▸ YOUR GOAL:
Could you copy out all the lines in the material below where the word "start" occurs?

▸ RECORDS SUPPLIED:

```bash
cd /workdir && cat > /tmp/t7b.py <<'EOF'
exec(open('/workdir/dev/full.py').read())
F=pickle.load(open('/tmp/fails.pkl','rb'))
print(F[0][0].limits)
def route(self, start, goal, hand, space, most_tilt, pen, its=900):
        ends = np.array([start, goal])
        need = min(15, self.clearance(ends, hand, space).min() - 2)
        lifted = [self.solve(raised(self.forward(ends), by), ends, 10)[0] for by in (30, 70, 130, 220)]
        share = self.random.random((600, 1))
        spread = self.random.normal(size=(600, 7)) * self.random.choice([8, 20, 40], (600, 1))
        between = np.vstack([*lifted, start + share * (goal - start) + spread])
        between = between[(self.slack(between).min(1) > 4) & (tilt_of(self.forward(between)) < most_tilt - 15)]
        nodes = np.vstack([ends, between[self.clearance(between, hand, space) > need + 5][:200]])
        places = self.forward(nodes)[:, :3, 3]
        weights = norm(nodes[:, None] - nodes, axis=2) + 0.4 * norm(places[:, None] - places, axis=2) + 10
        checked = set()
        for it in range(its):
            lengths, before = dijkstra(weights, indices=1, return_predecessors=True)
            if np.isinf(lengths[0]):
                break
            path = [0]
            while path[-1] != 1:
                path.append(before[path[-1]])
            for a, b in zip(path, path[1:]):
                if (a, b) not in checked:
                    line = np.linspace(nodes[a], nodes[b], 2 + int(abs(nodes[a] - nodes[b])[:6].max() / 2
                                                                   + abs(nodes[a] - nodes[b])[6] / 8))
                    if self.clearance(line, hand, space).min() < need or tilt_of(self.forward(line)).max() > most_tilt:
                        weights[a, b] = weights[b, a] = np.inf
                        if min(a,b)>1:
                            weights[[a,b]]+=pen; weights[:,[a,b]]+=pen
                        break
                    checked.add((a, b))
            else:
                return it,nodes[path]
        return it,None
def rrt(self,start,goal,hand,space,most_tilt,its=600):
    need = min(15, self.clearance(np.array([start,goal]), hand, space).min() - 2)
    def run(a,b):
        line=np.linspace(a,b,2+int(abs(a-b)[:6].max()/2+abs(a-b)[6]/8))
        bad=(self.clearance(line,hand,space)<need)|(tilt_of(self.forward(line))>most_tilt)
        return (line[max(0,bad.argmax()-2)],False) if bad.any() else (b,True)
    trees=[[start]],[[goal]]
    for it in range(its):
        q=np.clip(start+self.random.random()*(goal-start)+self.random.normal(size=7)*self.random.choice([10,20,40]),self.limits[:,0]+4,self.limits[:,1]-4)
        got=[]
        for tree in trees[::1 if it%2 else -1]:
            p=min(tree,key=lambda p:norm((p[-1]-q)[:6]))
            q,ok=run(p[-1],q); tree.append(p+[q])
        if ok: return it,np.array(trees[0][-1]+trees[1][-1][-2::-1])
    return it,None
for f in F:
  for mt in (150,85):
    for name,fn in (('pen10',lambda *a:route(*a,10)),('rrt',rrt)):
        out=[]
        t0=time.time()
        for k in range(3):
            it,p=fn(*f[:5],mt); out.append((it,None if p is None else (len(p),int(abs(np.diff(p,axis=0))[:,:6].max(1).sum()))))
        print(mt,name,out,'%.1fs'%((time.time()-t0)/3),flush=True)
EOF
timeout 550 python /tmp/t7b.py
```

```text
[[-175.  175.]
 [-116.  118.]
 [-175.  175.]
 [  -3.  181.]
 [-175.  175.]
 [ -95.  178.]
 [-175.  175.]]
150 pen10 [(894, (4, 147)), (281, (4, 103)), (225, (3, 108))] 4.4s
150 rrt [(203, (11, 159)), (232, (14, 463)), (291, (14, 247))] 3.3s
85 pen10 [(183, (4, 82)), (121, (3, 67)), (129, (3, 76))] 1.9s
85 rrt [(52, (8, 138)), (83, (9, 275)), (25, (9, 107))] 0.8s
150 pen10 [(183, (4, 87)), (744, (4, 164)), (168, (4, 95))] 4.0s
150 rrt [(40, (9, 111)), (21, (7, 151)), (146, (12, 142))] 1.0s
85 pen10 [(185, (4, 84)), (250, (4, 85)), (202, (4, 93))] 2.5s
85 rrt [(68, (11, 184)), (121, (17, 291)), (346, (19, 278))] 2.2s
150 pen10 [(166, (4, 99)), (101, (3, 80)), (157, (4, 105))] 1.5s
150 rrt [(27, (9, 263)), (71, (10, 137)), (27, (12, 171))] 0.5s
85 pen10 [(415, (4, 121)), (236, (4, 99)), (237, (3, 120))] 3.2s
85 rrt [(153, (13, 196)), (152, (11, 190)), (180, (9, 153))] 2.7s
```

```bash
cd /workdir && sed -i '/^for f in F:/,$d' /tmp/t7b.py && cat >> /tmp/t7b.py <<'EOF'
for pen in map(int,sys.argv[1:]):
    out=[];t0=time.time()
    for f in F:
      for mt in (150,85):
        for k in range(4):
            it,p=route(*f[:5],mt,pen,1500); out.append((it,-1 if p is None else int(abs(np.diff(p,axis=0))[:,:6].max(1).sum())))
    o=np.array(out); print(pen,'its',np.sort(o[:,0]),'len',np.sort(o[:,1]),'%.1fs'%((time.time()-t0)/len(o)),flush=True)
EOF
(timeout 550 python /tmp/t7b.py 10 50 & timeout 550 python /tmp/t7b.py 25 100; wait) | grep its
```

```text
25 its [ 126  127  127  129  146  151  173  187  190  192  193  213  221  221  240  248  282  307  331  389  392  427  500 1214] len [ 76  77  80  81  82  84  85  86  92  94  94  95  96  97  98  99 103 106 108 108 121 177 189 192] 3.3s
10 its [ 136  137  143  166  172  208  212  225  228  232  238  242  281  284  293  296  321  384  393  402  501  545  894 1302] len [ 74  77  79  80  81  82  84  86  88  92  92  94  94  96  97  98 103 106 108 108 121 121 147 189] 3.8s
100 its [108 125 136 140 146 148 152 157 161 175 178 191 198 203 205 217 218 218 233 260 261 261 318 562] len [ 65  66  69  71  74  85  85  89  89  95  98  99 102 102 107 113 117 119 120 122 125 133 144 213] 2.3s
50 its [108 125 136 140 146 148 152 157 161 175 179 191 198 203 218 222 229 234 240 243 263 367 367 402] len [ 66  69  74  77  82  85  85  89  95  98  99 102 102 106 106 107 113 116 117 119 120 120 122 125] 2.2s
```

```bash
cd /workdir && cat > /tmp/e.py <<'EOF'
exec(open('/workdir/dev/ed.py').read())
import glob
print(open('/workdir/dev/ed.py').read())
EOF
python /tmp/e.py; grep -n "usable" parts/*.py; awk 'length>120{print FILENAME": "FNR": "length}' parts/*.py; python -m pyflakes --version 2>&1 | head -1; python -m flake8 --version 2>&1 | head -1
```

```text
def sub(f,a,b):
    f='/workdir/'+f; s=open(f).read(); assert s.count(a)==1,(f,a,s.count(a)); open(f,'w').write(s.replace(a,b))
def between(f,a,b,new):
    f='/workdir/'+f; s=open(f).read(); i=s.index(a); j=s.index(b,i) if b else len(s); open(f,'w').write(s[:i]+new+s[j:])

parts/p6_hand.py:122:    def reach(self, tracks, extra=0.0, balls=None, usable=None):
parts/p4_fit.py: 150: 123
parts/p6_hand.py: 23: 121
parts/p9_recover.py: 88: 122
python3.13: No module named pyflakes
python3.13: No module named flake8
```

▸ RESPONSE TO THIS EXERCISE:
def route(self, start, goal, hand, space, most_tilt, pen, its=900):
        ends = np.array([start, goal])
        between = np.vstack([*lifted, start + share * (goal - start) + spread])
def rrt(self,start,goal,hand,space,most_tilt,its=600):
    need = min(15, self.clearance(np.array([start,goal]), hand, space).min() - 2)
    trees=[[start]],[[goal]]
        q=np.clip(start+self.random.random()*(goal-start)+self.random.normal(size=7)*self.random.choice([10,20,40]),self.limits[:,0]+4,self.limits[:,1]-4)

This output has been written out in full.